Dal punto di vista pragmatico, dobbiamo impegnarci nell’insegnamento. Da un lato, con le aziende: come gestiscono i rischi della disinformazione e quale livello di impegno sociale hanno nei confronti della democrazia, in particolare, dell’ecosistema dell’informazione. Dall’altro lato, con i lettori, affinché possano impegnarsi in un giornalismo di qualità, se non vogliamo che la disinformazione, le bufale e gli pseudo-media dominino la sfera pubblica. Dobbiamo prendere coscienza della fragilità della democrazia liberale. Il ruolo della veridicità e dei media è centrale: in fin dei conti, la veridicità è un processo che ha molto a che fare con i giornalisti, i lettori e una società civile veramente impegnata
Non si tratta di censura e di limitare la libertà di espressione. È importante non confondere il rispetto della libertà di espressione con il rispetto del contenuto di tale libertà, poiché non tutte le opinioni — liberamente espresse — sono rispettabili: possono essere false, calunniose, criminali o semplicemente stupide.
Ma ciò che colpisce più profondamente la democrazia è la campagna contro l’Illuminismo, in cui coincidono sia la destra che la sinistra. Una delle conseguenze è il discredito delle verità e dei valori universali. I partiti nazionalisti, reazionari e antilluministi negano l’universalità delle verità, perché collegano la verità alla propria cultura, nazione, religione o lingua.
Allo stesso modo in cui i nazionalisti reazionari negavano le verità universali, perché solo la nazione o il popolo avevano accesso alla loro verità, i movimenti postmoderni o woke negano la possibilità che un popolo possa comprenderne un altro o un gruppo sociale un altro. Se ognuno ha la propria verità, il dialogo, il dibattito e il pensiero critico sono impossibili.
Da ultimo, dobbiamo essere sufficientemente umani da essere all’altezza della tecnologia che stiamo sviluppando.
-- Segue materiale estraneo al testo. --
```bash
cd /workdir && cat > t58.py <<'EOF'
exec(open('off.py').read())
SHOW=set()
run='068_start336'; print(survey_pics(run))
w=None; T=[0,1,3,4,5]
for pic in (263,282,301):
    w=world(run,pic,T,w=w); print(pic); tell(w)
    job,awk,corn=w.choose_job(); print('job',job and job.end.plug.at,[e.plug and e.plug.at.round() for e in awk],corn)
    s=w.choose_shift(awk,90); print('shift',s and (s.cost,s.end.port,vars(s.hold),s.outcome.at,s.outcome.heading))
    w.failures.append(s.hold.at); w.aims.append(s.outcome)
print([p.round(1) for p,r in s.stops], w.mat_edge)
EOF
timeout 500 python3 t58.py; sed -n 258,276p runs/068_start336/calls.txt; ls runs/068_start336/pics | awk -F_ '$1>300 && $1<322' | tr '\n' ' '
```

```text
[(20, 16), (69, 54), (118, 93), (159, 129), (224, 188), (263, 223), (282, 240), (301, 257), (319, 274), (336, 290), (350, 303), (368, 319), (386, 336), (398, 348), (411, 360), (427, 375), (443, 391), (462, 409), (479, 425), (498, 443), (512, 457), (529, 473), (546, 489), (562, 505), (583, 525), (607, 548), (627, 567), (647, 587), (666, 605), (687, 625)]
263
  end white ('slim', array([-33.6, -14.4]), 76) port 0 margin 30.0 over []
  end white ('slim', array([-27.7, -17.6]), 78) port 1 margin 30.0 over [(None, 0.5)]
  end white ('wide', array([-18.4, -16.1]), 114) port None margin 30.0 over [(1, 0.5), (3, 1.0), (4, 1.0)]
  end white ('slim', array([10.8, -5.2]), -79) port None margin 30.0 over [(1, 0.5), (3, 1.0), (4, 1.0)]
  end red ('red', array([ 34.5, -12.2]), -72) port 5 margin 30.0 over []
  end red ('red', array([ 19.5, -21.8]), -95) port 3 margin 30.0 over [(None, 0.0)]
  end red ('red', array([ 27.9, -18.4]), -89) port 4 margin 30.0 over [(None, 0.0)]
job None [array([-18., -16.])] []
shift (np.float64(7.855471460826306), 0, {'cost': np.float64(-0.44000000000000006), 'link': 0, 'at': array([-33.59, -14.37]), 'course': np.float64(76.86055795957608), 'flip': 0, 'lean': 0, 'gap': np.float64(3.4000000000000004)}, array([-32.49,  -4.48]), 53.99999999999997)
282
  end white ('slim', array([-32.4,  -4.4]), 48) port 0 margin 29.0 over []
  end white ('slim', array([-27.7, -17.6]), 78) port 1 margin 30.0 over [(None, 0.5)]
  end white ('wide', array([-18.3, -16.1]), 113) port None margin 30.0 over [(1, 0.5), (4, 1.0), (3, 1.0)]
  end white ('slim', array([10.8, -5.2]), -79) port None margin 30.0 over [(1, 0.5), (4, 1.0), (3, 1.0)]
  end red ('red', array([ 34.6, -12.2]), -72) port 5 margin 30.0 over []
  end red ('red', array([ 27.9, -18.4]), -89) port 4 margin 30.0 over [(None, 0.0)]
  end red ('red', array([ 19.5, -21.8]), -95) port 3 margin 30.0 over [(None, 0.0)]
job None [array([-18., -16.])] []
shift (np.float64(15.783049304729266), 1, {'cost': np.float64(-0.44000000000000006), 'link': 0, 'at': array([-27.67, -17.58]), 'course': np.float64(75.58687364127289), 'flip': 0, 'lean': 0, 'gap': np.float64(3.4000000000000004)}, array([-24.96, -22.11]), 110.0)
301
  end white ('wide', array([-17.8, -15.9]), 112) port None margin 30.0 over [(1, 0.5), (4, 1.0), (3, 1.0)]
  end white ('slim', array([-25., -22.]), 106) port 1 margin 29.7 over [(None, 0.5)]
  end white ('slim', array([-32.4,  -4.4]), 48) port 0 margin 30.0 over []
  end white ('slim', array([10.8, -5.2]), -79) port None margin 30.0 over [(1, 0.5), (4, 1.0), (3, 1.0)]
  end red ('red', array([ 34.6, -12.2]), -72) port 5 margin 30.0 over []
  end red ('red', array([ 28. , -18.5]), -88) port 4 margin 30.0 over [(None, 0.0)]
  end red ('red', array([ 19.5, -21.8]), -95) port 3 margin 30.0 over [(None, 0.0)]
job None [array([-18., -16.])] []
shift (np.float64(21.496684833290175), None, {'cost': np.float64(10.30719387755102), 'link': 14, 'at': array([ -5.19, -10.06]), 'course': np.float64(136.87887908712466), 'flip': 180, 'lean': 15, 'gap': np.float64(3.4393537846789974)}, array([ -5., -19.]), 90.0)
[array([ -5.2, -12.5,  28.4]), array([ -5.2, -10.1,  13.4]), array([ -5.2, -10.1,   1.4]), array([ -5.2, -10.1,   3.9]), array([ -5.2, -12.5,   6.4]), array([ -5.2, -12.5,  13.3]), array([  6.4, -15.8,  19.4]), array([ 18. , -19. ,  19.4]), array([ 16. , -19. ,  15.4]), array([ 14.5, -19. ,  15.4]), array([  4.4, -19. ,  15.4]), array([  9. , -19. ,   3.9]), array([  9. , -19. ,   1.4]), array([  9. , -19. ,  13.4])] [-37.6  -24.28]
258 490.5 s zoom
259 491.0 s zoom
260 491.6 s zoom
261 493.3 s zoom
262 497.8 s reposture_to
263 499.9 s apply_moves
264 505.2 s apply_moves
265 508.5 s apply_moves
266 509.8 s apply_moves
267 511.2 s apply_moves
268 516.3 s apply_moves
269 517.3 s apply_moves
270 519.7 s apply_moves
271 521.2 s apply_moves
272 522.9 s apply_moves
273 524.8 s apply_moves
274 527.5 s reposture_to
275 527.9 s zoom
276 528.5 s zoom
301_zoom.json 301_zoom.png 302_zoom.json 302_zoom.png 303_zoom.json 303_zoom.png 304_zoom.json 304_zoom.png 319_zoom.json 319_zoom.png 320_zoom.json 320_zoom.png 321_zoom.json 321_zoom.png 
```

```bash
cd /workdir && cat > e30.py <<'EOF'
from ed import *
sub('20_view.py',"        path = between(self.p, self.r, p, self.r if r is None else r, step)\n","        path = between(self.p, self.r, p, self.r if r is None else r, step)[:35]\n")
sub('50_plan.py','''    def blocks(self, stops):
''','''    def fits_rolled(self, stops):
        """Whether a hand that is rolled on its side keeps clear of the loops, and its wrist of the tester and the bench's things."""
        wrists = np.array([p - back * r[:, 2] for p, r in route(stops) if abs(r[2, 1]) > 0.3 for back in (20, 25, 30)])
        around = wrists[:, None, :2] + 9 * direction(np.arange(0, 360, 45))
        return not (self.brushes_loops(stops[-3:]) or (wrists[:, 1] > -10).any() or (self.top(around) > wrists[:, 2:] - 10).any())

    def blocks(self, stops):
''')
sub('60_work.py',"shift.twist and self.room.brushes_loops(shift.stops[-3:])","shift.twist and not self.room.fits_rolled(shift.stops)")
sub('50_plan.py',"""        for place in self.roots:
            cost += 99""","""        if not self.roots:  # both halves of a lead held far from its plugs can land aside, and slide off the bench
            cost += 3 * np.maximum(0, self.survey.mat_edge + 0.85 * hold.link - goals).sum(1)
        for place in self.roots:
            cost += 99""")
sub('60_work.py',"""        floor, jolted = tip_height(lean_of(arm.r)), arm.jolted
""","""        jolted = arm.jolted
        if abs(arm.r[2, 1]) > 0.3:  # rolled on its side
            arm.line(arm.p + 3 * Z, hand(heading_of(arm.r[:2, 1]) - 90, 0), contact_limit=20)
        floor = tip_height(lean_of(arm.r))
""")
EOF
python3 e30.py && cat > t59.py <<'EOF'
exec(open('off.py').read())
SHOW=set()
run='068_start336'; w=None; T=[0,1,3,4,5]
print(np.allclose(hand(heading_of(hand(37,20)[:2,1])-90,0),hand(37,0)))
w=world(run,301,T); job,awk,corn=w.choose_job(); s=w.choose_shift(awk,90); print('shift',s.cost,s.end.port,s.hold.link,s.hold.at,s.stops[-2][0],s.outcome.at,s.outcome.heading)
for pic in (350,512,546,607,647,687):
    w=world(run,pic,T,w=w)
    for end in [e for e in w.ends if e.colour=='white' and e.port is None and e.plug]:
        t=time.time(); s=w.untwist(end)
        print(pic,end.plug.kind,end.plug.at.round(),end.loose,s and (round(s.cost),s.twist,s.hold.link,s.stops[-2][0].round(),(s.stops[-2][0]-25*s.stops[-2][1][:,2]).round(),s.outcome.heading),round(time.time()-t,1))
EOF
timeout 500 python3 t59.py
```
L’intelligenza artificiale si sviluppa in assenza di regole comuni. Dobbiamo impegnarci per stabilire una governance all’interno di un quadro in cui siano presenti una serie di principi etici, come è stato fatto in materia ambientale. La tecnologia è un vettore fondamentale del potere e la geopolitica è determinata dalla tecnologia. La Cina lo ha capito molto bene fin dall’inizio, motivo per cui ha compiuto sforzi enormi per rispondere a interessi geopolitici nei quali non si adatta a quanto vuole l’Occidente e ha un suo programma.
Pertanto, è importante procedere verso un quadro il più possibile adattabile e comune, in cui allineare lo sviluppo tecnologico, pur essendo rigorosi nell’applicazione e nell’uso di queste tecnologie (raccolta dati, privacy, sicurezza d’uso). La realtà è già ibrida. Non potremmo comprendere la vita senza iper-connettività e digitalizzazione. Ma dobbiamo ricercare l’equilibrio e riorganizzare la nostra vita, che non sarà più intesa esclusivamente in termini di lavoro e presenza fisica. Ciò richiede cambiamenti nei processi organizzativo: la formula sta nell’avere organizzazioni flessibili e adattabili, con leaders che capiscano di cosa si tratta.
Si tratta di un brutale cambiamento di paradigma. Dobbiamo trovare una cultura collaborativa che faciliti gli sforzi e sfrutti gli strumenti a vantaggio di tutti. Dobbiamo essere esseri umani capaci di utilizzare la tecnologia che sviluppiamo e, per farlo, dobbiamo formarci costantemente e comprendere che viviamo in un’epoca complessa che ci offre l’opportunità di risolvere problemi complessi.